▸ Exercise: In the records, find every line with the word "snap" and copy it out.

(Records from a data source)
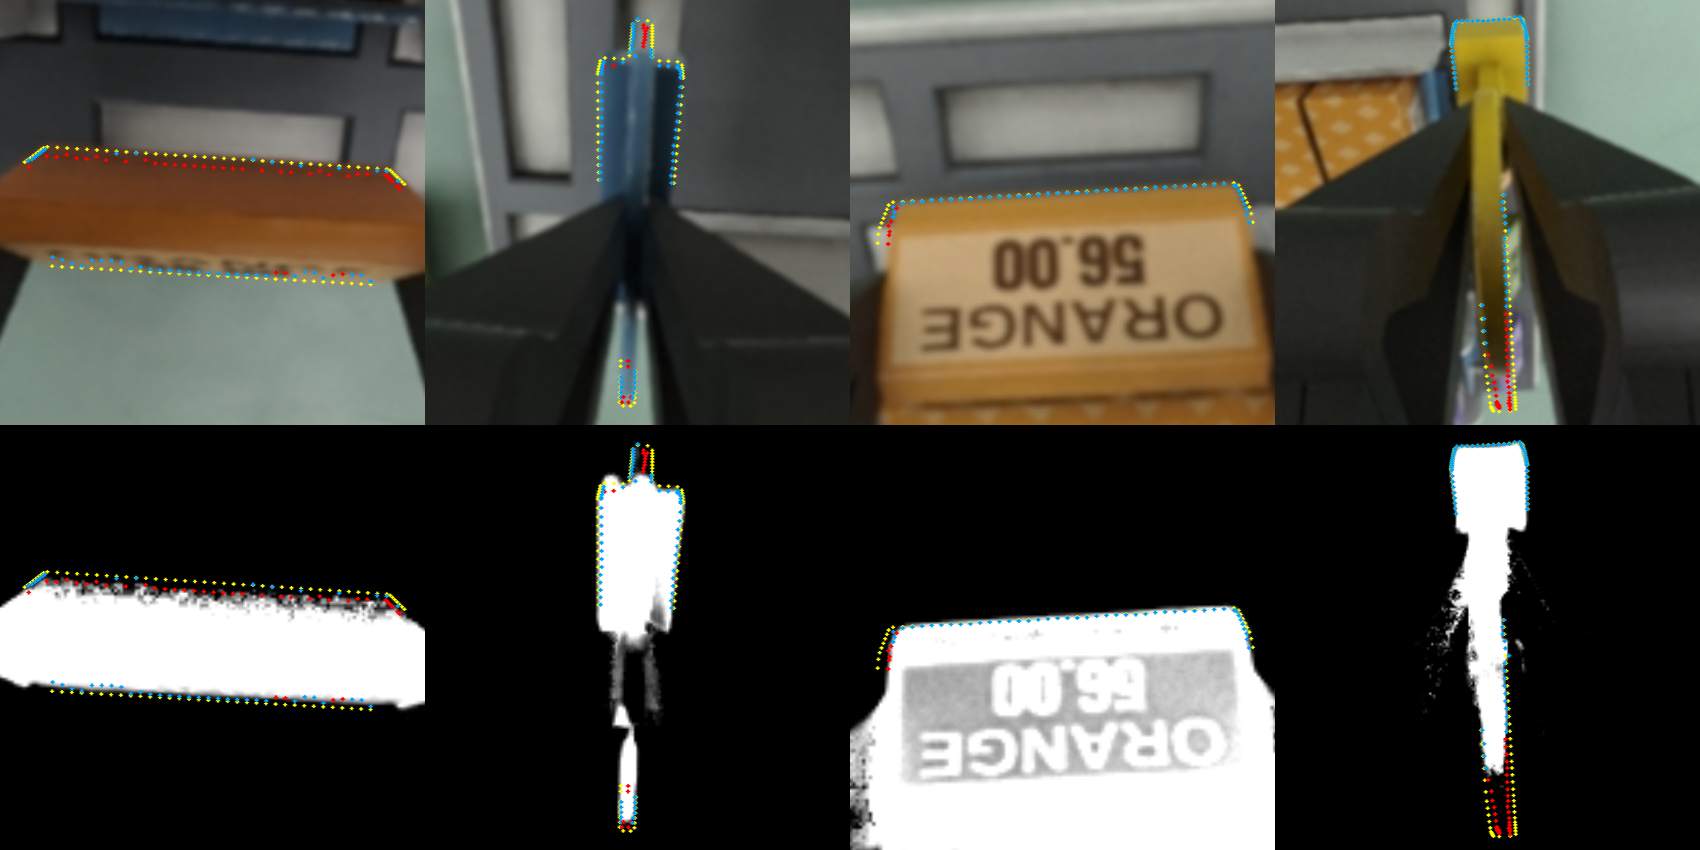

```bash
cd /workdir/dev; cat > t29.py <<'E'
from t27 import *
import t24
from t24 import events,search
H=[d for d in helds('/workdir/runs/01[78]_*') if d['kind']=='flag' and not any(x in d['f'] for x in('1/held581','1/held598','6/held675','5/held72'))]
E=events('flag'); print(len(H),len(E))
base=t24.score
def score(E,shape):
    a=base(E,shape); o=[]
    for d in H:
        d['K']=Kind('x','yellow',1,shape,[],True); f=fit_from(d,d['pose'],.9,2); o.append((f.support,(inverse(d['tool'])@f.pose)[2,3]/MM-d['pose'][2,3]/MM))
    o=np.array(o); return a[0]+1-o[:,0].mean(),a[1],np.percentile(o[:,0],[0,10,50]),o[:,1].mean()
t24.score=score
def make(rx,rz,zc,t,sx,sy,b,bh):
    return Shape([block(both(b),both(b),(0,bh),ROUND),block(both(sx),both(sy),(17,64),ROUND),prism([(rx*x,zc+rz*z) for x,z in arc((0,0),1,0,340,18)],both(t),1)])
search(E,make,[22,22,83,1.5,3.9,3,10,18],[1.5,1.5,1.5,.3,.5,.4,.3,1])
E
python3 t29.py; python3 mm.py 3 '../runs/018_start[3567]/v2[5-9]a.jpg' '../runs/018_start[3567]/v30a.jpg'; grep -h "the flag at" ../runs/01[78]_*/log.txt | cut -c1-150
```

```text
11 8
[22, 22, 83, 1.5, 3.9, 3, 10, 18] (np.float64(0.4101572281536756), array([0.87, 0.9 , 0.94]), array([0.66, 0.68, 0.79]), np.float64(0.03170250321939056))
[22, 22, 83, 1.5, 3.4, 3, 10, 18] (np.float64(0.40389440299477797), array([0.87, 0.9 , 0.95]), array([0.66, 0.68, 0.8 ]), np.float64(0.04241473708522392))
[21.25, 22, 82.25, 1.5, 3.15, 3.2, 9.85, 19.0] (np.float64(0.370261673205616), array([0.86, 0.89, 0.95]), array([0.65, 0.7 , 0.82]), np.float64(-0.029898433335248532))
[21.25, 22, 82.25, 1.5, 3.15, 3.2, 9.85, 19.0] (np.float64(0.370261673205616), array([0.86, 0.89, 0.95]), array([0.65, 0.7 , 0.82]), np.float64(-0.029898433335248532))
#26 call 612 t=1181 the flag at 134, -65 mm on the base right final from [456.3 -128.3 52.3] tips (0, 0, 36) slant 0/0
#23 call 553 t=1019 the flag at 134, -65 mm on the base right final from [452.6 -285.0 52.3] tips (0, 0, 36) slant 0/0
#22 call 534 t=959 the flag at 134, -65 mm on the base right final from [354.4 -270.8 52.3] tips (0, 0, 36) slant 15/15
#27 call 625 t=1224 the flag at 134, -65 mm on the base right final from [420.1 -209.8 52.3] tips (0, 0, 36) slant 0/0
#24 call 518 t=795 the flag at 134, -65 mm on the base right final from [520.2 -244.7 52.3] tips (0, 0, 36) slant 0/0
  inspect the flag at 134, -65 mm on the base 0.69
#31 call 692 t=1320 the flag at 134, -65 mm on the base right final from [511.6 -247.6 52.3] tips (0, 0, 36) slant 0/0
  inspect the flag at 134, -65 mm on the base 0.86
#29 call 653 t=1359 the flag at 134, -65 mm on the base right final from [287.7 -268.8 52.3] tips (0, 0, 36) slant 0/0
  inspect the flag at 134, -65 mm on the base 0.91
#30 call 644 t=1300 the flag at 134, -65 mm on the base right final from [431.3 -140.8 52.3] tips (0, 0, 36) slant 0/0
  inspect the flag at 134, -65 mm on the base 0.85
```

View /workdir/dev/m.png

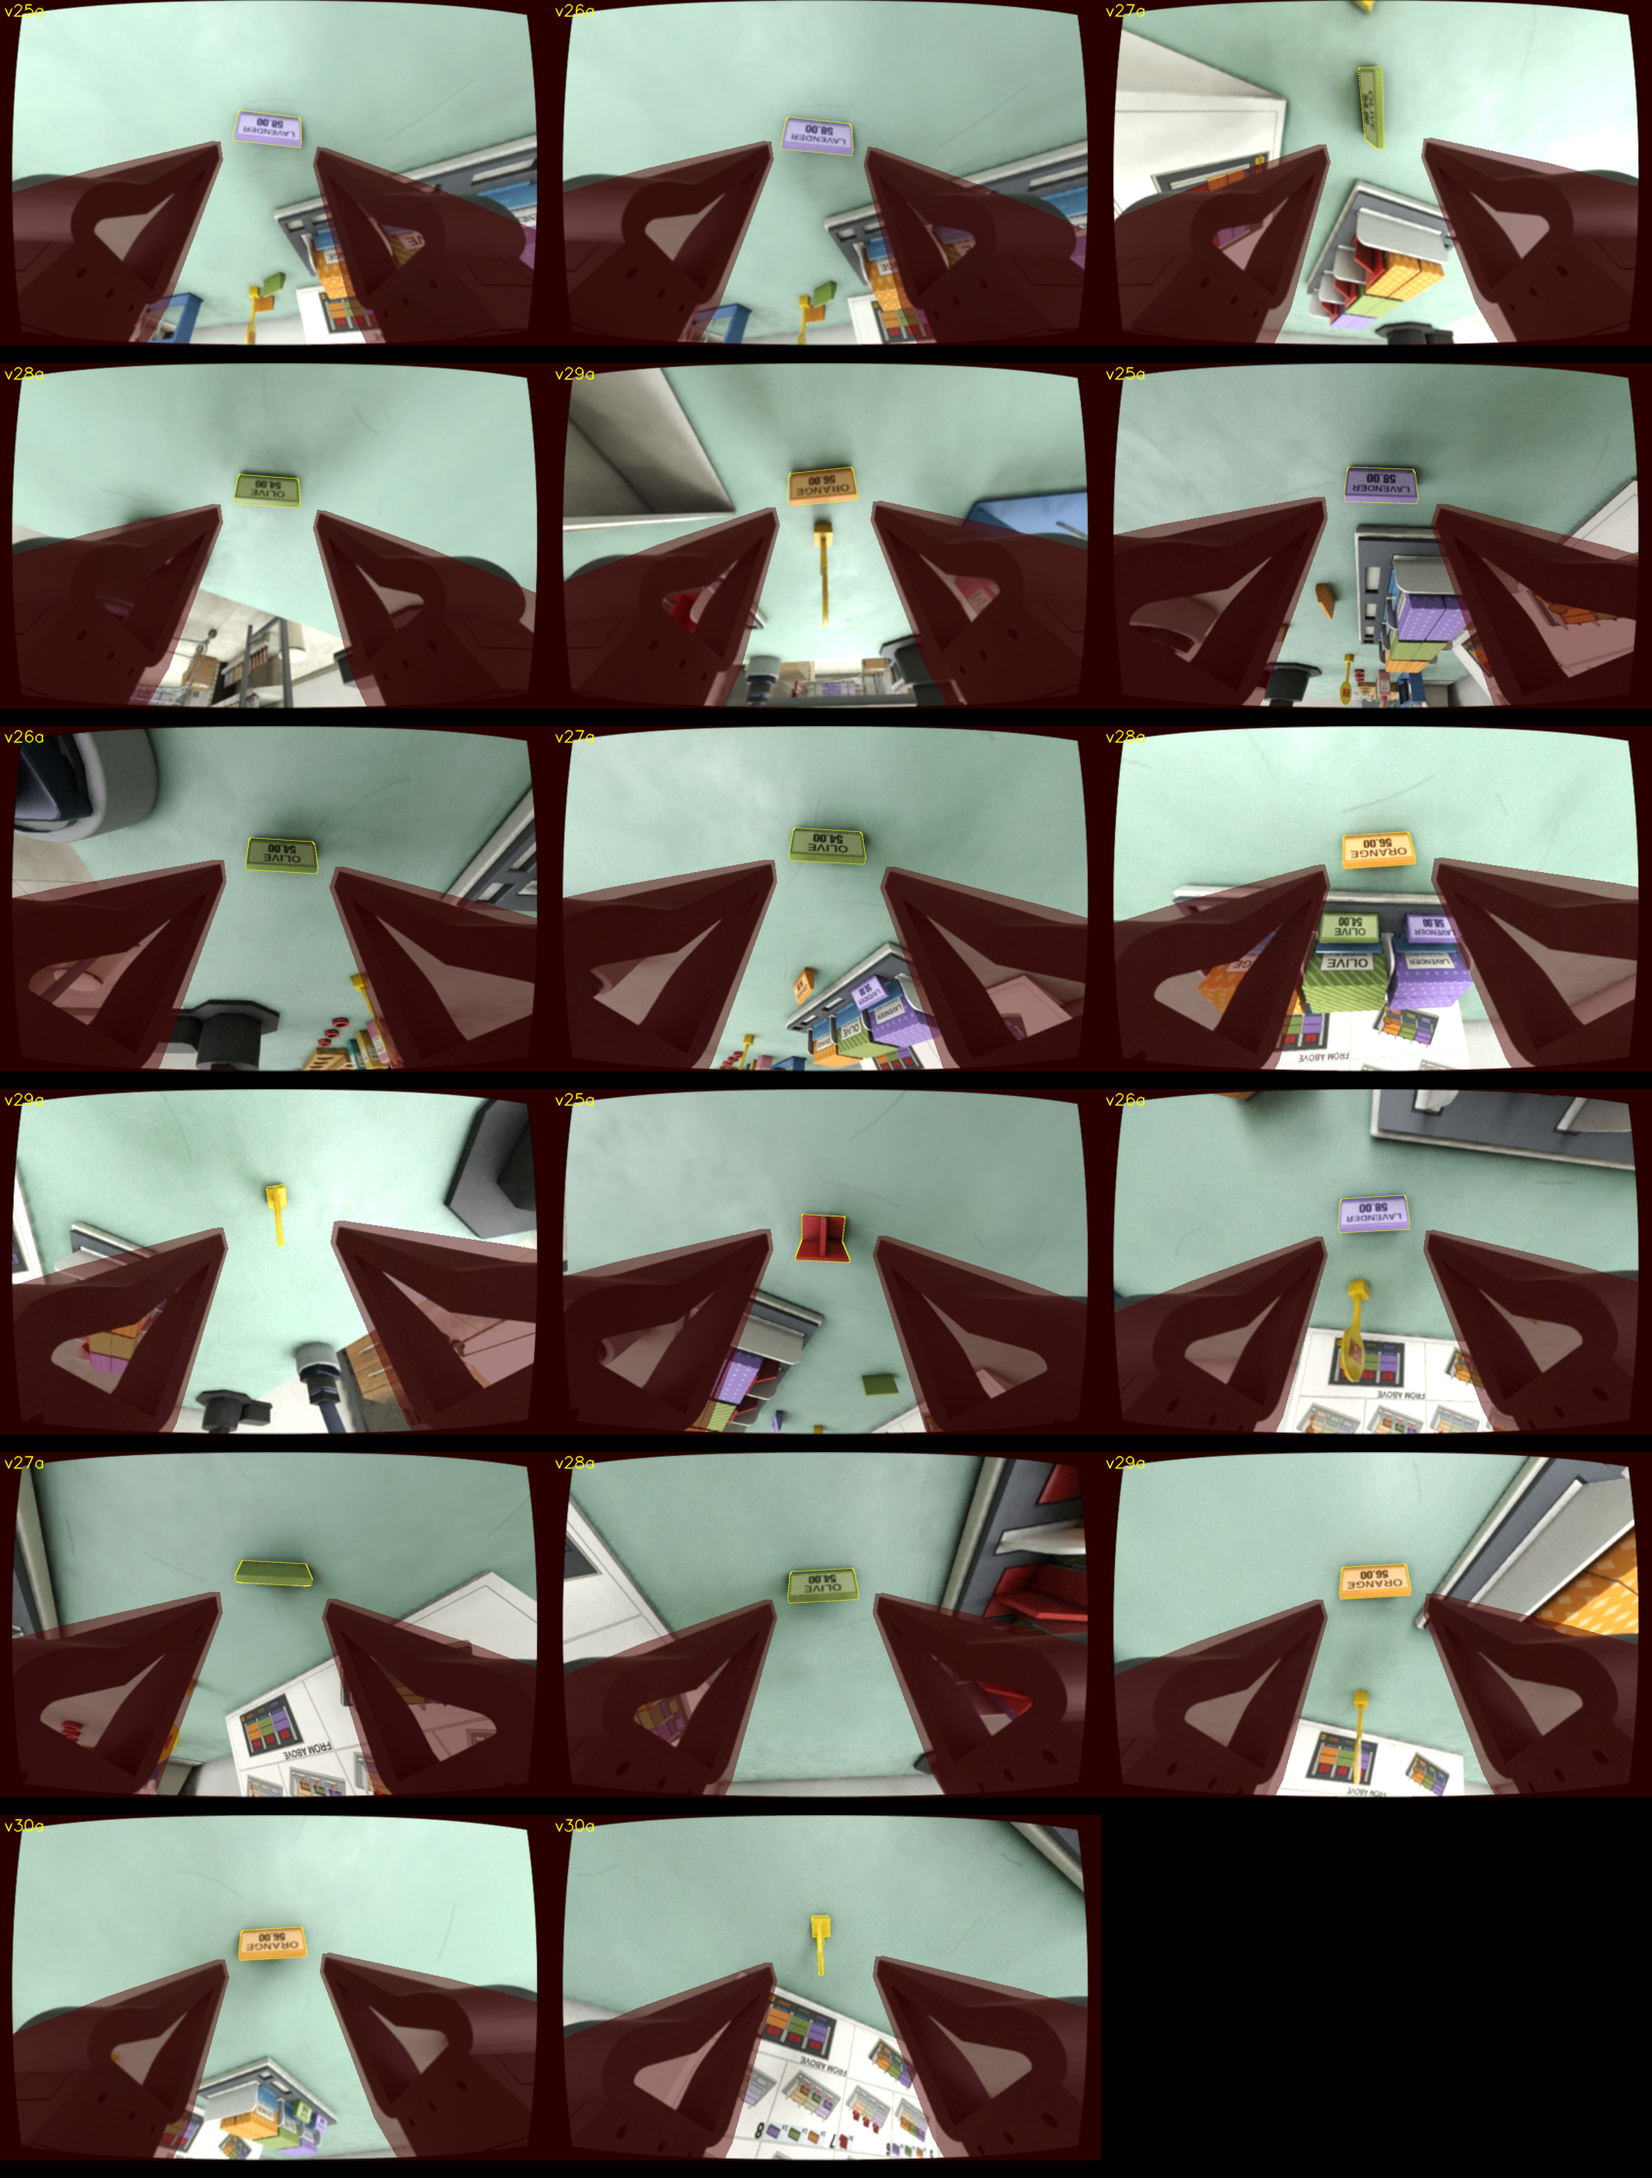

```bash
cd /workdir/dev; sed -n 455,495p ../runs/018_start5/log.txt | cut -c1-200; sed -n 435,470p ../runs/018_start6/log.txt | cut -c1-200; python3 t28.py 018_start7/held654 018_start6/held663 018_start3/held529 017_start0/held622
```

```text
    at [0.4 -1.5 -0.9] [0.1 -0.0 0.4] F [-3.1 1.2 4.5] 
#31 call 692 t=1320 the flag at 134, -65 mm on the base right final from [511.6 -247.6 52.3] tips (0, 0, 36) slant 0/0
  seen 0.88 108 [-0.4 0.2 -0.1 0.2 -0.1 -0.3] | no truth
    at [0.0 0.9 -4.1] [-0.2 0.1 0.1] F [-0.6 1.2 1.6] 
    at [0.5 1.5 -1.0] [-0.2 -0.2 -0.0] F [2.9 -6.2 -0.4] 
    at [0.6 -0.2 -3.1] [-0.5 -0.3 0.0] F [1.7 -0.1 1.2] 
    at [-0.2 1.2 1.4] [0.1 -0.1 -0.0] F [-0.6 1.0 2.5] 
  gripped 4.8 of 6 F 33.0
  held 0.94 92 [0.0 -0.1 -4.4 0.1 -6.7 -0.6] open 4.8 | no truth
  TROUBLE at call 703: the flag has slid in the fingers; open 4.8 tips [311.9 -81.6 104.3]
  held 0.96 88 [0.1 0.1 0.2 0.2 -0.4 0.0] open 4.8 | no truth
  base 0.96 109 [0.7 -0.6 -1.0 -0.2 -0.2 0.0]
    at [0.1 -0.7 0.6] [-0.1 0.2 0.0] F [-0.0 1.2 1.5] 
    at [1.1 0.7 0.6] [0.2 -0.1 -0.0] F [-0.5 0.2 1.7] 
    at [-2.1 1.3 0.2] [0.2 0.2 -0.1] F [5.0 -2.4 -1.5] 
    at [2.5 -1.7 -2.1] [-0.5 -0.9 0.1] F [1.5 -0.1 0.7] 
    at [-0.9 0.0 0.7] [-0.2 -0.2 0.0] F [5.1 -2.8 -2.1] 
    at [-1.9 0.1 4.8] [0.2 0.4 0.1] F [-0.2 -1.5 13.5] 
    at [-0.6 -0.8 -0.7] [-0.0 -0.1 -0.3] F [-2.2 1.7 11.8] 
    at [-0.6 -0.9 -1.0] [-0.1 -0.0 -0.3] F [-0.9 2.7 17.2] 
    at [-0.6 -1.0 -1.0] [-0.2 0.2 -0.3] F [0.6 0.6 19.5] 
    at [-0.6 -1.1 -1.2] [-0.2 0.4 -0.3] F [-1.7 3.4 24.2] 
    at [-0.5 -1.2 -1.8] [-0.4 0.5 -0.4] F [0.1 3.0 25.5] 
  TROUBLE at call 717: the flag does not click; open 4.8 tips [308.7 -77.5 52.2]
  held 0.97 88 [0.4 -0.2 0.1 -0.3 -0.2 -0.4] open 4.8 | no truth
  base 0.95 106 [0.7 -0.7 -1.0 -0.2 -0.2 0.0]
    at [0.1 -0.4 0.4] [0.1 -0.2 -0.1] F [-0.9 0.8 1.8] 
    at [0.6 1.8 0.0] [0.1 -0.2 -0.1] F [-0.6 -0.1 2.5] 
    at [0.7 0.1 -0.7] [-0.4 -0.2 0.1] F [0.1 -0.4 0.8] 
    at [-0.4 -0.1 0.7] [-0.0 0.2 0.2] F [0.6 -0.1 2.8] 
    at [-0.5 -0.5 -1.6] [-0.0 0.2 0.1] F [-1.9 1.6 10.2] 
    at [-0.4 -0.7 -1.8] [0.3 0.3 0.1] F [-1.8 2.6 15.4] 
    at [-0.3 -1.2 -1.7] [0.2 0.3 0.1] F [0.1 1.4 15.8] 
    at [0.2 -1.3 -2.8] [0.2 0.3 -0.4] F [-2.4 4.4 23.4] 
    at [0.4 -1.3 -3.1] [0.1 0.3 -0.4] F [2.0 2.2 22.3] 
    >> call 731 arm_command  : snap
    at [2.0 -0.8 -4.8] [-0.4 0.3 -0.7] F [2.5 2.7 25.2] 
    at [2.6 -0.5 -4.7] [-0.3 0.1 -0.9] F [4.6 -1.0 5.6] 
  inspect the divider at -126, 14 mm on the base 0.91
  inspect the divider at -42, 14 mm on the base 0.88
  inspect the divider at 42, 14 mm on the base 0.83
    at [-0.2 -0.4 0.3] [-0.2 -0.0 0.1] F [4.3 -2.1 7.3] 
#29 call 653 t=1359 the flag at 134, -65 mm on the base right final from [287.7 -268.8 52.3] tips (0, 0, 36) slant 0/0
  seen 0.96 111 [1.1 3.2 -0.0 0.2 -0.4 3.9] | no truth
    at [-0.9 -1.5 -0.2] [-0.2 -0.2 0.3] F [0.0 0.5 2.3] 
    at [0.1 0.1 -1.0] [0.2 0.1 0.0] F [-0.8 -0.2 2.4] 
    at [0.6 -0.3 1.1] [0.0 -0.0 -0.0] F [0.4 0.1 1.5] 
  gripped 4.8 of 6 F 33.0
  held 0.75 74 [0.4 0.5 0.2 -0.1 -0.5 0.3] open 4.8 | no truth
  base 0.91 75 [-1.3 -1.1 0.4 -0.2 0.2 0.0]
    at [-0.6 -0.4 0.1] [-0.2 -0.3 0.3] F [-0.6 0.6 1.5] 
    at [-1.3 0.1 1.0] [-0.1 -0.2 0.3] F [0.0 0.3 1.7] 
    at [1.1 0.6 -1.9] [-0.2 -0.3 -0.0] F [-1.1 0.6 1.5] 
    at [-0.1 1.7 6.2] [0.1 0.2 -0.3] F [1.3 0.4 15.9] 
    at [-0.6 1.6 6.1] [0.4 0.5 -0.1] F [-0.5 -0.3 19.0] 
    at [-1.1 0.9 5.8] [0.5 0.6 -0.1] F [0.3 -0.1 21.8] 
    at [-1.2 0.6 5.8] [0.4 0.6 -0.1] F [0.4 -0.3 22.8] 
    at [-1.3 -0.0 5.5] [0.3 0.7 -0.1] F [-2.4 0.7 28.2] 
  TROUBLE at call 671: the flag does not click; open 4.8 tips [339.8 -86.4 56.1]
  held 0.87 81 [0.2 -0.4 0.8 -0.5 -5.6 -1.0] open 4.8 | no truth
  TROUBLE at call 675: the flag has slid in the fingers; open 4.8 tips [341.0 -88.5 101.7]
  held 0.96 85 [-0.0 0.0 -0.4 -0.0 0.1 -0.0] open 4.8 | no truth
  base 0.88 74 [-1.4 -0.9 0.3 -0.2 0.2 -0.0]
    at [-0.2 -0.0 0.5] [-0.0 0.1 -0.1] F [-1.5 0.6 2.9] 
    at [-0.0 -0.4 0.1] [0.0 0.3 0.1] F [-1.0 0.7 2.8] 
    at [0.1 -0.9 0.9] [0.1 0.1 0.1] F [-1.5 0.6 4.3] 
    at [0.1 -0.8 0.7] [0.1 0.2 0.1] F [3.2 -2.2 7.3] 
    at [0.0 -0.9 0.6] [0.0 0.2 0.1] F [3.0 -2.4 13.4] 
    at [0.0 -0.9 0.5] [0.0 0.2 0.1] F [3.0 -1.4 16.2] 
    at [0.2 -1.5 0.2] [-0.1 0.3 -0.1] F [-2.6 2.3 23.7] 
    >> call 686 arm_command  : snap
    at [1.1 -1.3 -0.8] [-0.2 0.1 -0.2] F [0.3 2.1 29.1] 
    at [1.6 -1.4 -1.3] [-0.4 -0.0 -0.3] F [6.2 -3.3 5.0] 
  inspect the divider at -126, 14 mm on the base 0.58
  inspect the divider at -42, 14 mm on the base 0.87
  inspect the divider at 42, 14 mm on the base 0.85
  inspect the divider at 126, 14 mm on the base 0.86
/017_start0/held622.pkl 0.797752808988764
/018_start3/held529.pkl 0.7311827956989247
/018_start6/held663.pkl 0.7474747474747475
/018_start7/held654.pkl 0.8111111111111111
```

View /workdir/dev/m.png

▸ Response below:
    >> call 731 arm_command  : snap
    >> call 686 arm_command  : snap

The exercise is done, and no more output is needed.